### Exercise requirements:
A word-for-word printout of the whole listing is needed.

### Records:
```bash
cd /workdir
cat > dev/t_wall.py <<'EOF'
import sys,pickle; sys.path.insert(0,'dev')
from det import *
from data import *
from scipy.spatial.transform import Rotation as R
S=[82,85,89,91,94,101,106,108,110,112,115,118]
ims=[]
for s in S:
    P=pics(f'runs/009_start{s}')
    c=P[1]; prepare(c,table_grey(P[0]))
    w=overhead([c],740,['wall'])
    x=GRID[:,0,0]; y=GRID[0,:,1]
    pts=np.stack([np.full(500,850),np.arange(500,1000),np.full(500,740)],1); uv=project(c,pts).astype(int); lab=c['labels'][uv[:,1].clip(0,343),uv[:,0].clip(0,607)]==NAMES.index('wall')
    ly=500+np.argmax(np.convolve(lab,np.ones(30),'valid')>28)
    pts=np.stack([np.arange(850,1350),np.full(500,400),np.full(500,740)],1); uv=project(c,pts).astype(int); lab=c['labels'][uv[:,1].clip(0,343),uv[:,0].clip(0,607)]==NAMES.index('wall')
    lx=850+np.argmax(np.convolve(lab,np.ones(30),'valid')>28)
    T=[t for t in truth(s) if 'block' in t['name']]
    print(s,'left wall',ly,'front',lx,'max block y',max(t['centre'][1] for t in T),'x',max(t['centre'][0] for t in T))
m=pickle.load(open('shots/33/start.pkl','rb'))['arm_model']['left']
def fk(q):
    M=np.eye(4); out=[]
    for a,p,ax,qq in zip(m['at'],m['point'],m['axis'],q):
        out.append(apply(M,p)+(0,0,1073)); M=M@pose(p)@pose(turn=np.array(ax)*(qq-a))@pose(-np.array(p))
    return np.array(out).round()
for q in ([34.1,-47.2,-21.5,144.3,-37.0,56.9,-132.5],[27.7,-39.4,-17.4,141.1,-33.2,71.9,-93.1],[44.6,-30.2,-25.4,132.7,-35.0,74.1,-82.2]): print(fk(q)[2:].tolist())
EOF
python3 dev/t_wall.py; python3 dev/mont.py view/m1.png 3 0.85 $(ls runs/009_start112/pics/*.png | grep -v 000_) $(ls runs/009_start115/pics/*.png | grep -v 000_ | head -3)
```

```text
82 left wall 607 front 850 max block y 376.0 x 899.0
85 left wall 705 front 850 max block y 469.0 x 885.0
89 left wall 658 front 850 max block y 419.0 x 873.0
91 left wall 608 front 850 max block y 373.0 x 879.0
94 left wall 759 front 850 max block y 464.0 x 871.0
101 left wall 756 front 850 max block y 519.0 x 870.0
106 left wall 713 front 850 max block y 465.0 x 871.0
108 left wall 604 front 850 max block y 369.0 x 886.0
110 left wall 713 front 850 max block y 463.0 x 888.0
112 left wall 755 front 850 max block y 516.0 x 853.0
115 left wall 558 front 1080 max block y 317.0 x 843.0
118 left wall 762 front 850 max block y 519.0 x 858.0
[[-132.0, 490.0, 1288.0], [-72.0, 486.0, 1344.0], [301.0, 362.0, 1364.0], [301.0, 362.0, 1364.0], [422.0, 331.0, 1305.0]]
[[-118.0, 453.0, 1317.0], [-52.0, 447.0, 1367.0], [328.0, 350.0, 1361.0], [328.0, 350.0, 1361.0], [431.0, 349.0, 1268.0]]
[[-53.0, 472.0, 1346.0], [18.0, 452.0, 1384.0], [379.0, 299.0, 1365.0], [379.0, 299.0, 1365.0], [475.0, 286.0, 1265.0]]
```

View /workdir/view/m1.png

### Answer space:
```bash
cd /workdir
cat > dev/t_wall.py <<'EOF'
import sys,pickle; sys.path.insert(0,'dev')
from det import *
from data import *
from scipy.spatial.transform import Rotation as R
S=[82,85,89,91,94,101,106,108,110,112,115,118]
ims=[]
for s in S:
    P=pics(f'runs/009_start{s}')
    c=P[1]; prepare(c,table_grey(P[0]))
    w=overhead([c],740,['wall'])
    x=GRID[:,0,0]; y=GRID[0,:,1]
    pts=np.stack([np.full(500,850),np.arange(500,1000),np.full(500,740)],1); uv=project(c,pts).astype(int); lab=c['labels'][uv[:,1].clip(0,343),uv[:,0].clip(0,607)]==NAMES.index('wall')
    ly=500+np.argmax(np.convolve(lab,np.ones(30),'valid')>28)
    pts=np.stack([np.arange(850,1350),np.full(500,400),np.full(500,740)],1); uv=project(c,pts).astype(int); lab=c['labels'][uv[:,1].clip(0,343),uv[:,0].clip(0,607)]==NAMES.index('wall')
    lx=850+np.argmax(np.convolve(lab,np.ones(30),'valid')>28)
    T=[t for t in truth(s) if 'block' in t['name']]
    print(s,'left wall',ly,'front',lx,'max block y',max(t['centre'][1] for t in T),'x',max(t['centre'][0] for t in T))
m=pickle.load(open('shots/33/start.pkl','rb'))['arm_model']['left']
def fk(q):
    M=np.eye(4); out=[]
    for a,p,ax,qq in zip(m['at'],m['point'],m['axis'],q):
        out.append(apply(M,p)+(0,0,1073)); M=M@pose(p)@pose(turn=np.array(ax)*(qq-a))@pose(-np.array(p))
    return np.array(out).round()
for q in ([34.1,-47.2,-21.5,144.3,-37.0,56.9,-132.5],[27.7,-39.4,-17.4,141.1,-33.2,71.9,-93.1],[44.6,-30.2,-25.4,132.7,-35.0,74.1,-82.2]): print(fk(q)[2:].tolist())
EOF
python3 dev/t_wall.py; python3 dev/mont.py view/m1.png 3 0.85 $(ls runs/009_start112/pics/*.png | grep -v 000_) $(ls runs/009_start115/pics/*.png | grep -v 000_ | head -3)
```

```text
82 left wall 607 front 850 max block y 376.0 x 899.0
85 left wall 705 front 850 max block y 469.0 x 885.0
89 left wall 658 front 850 max block y 419.0 x 873.0
91 left wall 608 front 850 max block y 373.0 x 879.0
94 left wall 759 front 850 max block y 464.0 x 871.0
101 left wall 756 front 850 max block y 519.0 x 870.0
106 left wall 713 front 850 max block y 465.0 x 871.0
108 left wall 604 front 850 max block y 369.0 x 886.0
110 left wall 713 front 850 max block y 463.0 x 888.0
112 left wall 755 front 850 max block y 516.0 x 853.0
115 left wall 558 front 1080 max block y 317.0 x 843.0
118 left wall 762 front 850 max block y 519.0 x 858.0
[[-132.0, 490.0, 1288.0], [-72.0, 486.0, 1344.0], [301.0, 362.0, 1364.0], [301.0, 362.0, 1364.0], [422.0, 331.0, 1305.0]]
[[-118.0, 453.0, 1317.0], [-52.0, 447.0, 1367.0], [328.0, 350.0, 1361.0], [328.0, 350.0, 1361.0], [431.0, 349.0, 1268.0]]
[[-53.0, 472.0, 1346.0], [18.0, 452.0, 1384.0], [379.0, 299.0, 1365.0], [379.0, 299.0, 1365.0], [475.0, 286.0, 1265.0]]
```

View /workdir/view/m1.png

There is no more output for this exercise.